- Directed by: Roberto Mauri
- Screenplay by: Roberto Mauri; Edoardo Mulargia; Mario Russo;
- Produced by: Aldo Piga
- Starring: Roger Browne; Mimmo Palmara; Mario Novelli; Lisa Gastoni;
- Cinematography: Vitaliano Natalucci
- Music by: Aldo Piga
- Production companies: Ca. Pi Film S.r.L.; Radius Productions;
- Release date: 31 December 1964 (Italy);
- Running time: 95 minutes
- Countries: Italy; France;

= Three Swords for Rome =

Three Swords for Rome (I tre centurioni) is a 1964 Italian peplum film co-written and directed by Roberto Mauri and starring Roger Browne.

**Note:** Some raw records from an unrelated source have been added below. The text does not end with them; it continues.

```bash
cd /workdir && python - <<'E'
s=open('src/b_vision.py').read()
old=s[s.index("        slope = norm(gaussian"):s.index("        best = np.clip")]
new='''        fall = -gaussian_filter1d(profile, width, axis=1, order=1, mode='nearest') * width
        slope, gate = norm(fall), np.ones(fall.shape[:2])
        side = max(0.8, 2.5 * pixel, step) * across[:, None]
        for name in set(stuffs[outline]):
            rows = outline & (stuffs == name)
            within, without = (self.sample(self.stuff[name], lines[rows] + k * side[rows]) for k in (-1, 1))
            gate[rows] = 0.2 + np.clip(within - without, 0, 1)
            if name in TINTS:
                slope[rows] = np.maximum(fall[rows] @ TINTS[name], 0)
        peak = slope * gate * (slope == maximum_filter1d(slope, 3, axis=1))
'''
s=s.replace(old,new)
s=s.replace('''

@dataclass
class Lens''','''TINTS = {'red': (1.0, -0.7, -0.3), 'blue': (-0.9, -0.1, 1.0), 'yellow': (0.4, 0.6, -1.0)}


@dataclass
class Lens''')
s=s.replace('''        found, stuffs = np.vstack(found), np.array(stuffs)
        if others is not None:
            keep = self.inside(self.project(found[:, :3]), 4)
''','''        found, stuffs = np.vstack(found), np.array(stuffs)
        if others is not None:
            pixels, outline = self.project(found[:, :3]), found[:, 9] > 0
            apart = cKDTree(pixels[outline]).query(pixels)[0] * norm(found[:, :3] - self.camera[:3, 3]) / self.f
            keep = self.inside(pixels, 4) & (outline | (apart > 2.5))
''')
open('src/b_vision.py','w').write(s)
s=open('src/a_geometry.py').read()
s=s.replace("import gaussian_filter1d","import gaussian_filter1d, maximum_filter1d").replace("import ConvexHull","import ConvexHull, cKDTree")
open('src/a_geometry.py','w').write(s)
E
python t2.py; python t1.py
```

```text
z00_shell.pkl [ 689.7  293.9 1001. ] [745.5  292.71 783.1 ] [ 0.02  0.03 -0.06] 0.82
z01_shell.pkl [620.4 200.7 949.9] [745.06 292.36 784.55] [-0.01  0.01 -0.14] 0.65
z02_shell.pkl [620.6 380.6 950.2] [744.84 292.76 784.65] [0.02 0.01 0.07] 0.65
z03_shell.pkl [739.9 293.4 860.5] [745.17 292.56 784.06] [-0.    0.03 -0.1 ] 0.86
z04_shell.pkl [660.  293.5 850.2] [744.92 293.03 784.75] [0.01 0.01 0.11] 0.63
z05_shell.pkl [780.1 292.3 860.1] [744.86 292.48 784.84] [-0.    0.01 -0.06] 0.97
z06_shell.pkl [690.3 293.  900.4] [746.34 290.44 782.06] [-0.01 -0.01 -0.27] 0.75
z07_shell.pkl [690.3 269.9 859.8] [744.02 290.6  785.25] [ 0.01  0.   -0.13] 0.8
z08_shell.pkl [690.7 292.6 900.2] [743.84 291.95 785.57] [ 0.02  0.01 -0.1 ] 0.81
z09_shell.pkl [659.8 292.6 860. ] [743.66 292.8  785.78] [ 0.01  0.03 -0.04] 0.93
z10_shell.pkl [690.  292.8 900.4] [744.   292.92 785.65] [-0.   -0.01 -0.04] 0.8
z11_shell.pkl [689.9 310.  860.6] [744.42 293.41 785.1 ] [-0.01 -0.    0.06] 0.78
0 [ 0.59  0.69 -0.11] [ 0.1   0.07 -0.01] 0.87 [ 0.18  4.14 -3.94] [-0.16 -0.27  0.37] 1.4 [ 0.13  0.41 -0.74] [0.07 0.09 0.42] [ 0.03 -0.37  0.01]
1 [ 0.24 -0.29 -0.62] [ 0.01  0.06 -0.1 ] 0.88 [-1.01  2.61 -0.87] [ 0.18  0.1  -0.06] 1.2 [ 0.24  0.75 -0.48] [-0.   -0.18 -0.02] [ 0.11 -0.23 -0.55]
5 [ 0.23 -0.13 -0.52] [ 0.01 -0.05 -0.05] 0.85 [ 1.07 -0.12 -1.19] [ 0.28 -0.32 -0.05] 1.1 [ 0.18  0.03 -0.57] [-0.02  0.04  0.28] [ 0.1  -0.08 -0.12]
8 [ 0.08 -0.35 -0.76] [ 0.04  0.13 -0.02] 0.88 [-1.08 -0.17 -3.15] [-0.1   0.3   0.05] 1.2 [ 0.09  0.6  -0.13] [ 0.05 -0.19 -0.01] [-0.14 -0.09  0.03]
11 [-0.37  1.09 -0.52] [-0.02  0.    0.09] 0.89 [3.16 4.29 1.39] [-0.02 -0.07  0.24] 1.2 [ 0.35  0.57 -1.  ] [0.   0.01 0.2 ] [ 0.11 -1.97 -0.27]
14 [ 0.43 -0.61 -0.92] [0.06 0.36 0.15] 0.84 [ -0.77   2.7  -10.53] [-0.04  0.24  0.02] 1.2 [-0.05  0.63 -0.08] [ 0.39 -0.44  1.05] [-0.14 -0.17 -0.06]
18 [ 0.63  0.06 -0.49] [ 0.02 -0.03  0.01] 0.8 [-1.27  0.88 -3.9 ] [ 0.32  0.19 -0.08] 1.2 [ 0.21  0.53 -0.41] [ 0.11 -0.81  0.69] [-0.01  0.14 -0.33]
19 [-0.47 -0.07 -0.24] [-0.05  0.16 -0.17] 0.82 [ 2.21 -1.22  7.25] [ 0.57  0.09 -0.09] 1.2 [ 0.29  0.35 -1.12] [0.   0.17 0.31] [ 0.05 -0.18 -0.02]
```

The film was produced by Aldo Piga, who also composed the film's score.

==Cast==
- Roger Browne as Fabio
- Mimmo Palmara as Maximo
- Mario Novelli as Julio (credited as Tony Freeman)
- Lisa Gastoni as Elena
- Mario Feliciani
- Philippe Hersent
- Walter Brandi
- Nerio Bernardi
- Véra Valmont
- Alberto Cevenini as Elagabalus
- Silvia Maresca as Julia Soaemias

==Release==
Three Swords for Rome was released in Italy on December 31, 1964. On its release in the United States, it ran at 85 minutes.